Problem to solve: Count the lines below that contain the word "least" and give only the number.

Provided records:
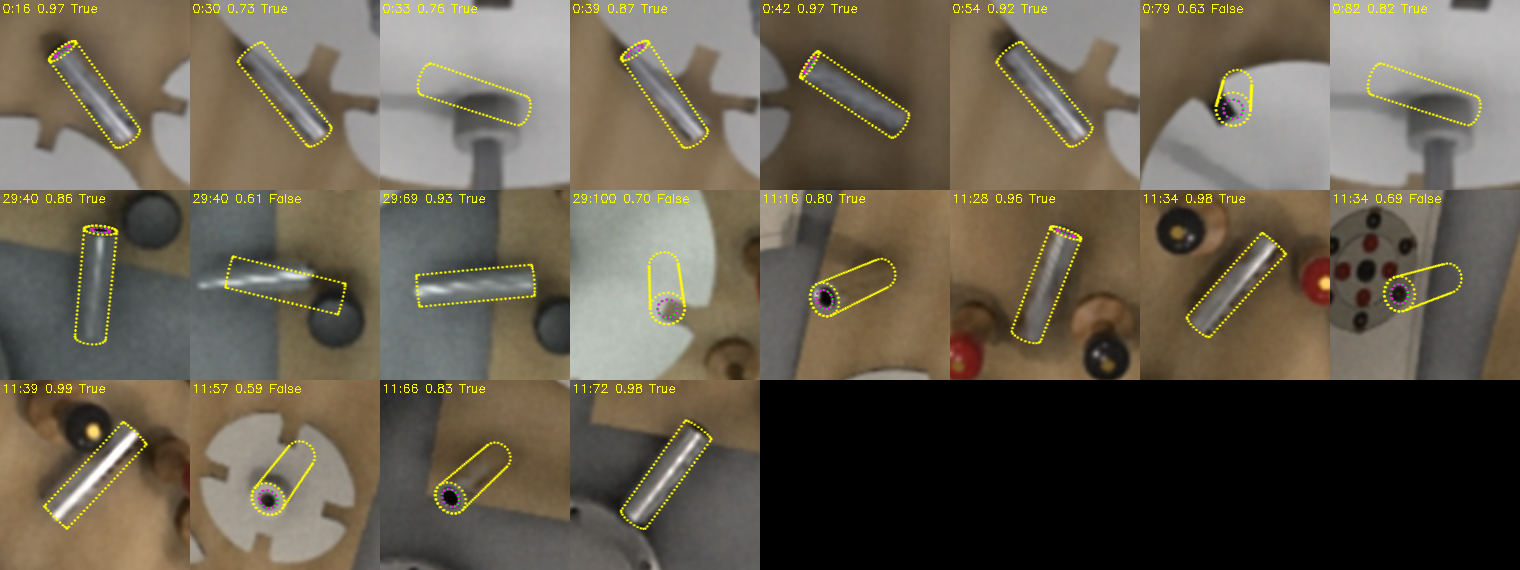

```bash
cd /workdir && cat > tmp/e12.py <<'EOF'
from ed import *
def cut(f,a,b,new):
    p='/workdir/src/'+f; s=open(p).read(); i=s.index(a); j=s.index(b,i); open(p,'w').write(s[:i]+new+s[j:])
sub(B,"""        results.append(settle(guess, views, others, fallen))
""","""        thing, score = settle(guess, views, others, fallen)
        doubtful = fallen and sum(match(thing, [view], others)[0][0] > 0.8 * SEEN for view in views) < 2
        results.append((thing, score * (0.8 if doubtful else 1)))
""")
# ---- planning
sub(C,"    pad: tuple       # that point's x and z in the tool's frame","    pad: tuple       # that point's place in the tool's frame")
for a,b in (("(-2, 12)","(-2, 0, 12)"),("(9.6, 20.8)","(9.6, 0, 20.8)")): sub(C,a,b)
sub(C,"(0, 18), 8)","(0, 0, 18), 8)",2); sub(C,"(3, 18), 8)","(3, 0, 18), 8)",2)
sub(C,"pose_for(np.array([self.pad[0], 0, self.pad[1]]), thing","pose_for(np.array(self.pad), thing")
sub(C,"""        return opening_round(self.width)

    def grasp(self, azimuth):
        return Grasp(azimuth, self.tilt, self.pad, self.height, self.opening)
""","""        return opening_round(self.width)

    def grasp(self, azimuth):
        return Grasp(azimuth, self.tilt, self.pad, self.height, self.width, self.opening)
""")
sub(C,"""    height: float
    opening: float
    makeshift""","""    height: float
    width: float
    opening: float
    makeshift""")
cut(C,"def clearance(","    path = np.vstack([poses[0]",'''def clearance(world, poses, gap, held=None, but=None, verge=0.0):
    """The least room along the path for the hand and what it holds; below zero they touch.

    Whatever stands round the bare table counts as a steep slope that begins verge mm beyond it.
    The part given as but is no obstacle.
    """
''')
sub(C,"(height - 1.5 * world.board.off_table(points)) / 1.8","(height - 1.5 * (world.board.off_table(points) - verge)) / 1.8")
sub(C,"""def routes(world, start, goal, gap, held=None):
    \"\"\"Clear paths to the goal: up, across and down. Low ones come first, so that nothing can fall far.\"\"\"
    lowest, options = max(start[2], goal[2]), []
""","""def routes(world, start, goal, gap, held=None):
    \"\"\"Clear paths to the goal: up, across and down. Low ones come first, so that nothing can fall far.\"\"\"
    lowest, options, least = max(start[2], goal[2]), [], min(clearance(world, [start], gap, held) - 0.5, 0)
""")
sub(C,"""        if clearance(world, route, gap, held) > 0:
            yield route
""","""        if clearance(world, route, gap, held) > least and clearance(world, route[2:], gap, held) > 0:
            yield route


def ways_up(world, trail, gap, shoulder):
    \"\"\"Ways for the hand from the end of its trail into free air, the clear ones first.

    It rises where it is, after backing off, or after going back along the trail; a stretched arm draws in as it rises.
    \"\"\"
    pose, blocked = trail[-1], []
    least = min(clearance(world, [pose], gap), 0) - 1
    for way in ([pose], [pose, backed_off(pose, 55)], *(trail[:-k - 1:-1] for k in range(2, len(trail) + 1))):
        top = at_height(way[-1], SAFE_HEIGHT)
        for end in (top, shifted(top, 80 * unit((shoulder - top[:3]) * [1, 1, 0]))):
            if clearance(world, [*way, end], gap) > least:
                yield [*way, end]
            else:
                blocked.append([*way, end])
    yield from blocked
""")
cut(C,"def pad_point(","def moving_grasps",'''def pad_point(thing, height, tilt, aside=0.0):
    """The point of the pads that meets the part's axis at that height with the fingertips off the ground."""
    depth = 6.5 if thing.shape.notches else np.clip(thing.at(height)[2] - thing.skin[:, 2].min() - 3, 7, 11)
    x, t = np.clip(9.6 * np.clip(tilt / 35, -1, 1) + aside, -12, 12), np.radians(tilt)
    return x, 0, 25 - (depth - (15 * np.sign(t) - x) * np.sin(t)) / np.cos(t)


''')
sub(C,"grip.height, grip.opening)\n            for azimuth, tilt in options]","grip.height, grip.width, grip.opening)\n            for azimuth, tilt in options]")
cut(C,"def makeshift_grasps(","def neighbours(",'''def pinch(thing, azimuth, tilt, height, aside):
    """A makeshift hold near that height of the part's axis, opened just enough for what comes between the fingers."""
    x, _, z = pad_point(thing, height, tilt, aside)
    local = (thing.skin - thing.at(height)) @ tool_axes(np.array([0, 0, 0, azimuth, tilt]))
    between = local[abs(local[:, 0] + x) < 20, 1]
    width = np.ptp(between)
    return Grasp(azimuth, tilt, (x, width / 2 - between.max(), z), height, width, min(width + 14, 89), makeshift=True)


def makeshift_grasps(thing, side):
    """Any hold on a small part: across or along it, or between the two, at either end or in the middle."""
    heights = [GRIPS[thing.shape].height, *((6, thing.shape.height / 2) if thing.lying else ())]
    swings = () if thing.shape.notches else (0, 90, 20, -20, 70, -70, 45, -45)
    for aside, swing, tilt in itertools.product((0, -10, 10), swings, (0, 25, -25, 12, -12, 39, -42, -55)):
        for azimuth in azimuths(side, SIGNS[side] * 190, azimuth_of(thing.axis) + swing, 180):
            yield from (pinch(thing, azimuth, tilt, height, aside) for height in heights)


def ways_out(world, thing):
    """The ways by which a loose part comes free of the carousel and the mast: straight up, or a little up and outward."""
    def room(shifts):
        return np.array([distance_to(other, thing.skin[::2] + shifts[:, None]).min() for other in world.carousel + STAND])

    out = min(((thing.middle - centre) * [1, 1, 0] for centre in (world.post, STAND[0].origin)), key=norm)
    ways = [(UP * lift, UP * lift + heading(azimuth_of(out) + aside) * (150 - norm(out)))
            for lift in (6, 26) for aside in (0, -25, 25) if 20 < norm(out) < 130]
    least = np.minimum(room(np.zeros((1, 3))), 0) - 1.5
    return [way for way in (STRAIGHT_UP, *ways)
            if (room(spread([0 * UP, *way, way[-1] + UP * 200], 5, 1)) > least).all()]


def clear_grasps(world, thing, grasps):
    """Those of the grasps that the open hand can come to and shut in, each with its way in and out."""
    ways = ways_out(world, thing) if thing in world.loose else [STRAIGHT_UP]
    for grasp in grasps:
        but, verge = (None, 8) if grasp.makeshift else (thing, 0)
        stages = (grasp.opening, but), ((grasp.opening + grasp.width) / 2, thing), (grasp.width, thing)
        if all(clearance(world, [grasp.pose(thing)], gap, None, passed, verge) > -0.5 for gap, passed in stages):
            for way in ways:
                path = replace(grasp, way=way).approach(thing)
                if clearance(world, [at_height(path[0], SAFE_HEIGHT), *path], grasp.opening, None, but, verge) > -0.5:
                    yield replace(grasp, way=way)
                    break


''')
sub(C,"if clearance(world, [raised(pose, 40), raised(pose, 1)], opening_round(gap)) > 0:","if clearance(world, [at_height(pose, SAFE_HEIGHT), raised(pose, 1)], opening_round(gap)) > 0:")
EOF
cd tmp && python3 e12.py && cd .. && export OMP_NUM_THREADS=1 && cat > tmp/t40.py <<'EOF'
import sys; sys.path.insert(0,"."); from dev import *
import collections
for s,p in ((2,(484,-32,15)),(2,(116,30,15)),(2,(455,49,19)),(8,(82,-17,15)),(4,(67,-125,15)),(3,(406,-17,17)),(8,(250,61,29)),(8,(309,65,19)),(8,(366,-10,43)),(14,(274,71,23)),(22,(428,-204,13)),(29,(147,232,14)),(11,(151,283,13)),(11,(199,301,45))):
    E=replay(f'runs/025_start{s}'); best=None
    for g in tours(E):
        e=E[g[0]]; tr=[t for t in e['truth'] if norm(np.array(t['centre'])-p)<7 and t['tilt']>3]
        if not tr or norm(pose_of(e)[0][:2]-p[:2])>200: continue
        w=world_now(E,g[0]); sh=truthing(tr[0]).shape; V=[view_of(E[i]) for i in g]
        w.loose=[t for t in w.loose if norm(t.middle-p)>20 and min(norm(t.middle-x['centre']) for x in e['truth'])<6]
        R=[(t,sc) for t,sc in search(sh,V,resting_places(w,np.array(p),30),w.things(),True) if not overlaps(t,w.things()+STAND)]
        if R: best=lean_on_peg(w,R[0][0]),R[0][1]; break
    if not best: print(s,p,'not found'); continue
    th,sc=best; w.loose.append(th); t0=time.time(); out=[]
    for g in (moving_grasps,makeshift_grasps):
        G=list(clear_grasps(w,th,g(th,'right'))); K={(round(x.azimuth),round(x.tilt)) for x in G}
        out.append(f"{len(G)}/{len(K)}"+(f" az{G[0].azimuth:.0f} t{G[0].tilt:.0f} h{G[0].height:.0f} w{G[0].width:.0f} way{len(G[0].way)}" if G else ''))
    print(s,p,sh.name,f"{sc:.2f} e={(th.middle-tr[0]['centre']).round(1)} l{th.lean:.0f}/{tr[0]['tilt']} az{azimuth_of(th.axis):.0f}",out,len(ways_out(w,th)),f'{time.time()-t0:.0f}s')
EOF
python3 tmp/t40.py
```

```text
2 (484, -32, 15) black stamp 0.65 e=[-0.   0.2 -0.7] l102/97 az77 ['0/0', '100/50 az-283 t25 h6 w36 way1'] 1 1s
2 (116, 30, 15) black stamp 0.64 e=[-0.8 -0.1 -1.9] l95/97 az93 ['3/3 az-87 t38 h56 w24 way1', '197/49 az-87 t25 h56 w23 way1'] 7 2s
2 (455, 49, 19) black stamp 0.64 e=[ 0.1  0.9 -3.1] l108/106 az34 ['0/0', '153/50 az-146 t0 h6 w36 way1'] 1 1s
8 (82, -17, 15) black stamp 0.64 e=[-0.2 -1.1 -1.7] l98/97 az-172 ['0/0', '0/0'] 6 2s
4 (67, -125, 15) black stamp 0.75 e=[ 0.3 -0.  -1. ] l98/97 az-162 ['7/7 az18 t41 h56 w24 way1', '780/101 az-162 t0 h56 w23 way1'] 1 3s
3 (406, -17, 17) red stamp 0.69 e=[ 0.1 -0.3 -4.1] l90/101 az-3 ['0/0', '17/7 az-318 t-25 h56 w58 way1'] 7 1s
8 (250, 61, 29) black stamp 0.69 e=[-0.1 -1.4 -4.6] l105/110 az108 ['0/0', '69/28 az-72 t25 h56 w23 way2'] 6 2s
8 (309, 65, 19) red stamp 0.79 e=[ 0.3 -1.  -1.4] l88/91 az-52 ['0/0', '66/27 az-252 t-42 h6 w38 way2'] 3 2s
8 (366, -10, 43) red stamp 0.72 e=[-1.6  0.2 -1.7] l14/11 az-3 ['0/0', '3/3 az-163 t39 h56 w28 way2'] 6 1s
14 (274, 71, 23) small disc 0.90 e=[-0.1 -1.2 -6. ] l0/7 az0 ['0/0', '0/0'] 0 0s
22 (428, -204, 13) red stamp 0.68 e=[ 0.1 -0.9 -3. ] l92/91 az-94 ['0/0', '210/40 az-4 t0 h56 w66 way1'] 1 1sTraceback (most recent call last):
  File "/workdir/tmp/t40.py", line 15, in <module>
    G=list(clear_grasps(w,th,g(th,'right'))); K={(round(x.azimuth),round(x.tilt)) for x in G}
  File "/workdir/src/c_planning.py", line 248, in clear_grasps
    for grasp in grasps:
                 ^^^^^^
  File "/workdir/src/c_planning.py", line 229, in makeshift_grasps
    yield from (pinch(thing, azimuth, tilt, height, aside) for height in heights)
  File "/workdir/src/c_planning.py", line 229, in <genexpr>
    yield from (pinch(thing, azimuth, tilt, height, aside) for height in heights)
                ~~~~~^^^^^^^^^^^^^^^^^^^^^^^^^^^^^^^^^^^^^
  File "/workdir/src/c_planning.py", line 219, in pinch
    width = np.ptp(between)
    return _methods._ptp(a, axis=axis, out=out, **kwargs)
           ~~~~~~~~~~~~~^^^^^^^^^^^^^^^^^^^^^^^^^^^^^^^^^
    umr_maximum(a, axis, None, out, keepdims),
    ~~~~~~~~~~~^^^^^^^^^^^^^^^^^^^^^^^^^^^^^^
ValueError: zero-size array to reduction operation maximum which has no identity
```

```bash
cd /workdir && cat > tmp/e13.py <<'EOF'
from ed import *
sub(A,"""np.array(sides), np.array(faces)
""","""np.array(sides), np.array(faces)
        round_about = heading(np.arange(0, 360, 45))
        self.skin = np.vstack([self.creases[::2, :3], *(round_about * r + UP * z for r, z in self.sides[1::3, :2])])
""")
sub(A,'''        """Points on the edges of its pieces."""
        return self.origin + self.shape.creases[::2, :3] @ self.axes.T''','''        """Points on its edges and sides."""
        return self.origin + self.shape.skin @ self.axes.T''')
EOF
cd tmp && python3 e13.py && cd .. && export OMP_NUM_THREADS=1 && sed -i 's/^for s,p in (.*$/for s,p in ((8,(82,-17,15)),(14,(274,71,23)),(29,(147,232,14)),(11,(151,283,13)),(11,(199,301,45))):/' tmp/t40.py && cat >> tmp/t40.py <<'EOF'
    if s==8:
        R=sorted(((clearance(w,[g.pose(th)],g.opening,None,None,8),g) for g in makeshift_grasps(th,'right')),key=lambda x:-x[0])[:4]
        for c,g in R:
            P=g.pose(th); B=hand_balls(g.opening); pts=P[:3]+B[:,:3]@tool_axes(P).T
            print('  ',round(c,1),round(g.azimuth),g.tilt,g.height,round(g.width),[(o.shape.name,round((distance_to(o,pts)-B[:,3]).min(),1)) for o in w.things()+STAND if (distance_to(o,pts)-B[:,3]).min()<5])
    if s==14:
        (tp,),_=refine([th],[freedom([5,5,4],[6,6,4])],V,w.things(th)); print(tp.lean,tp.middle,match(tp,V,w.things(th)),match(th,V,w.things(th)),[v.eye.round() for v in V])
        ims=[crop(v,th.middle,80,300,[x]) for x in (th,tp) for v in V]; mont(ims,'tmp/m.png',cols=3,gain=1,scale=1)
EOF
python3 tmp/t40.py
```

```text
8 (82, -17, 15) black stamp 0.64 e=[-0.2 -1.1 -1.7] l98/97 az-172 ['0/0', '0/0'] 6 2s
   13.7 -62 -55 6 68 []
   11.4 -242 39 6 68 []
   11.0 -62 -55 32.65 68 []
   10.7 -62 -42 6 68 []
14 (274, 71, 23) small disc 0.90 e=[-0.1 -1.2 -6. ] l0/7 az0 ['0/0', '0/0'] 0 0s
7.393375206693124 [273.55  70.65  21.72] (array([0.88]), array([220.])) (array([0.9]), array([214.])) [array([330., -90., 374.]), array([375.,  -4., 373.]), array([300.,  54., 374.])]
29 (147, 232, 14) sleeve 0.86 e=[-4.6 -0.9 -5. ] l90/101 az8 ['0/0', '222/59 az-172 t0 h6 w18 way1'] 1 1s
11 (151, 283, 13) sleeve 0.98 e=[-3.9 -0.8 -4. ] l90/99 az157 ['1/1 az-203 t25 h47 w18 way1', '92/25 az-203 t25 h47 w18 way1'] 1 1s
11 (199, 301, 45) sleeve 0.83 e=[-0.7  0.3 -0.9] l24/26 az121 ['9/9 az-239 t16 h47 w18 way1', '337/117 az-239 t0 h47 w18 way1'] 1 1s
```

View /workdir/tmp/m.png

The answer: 7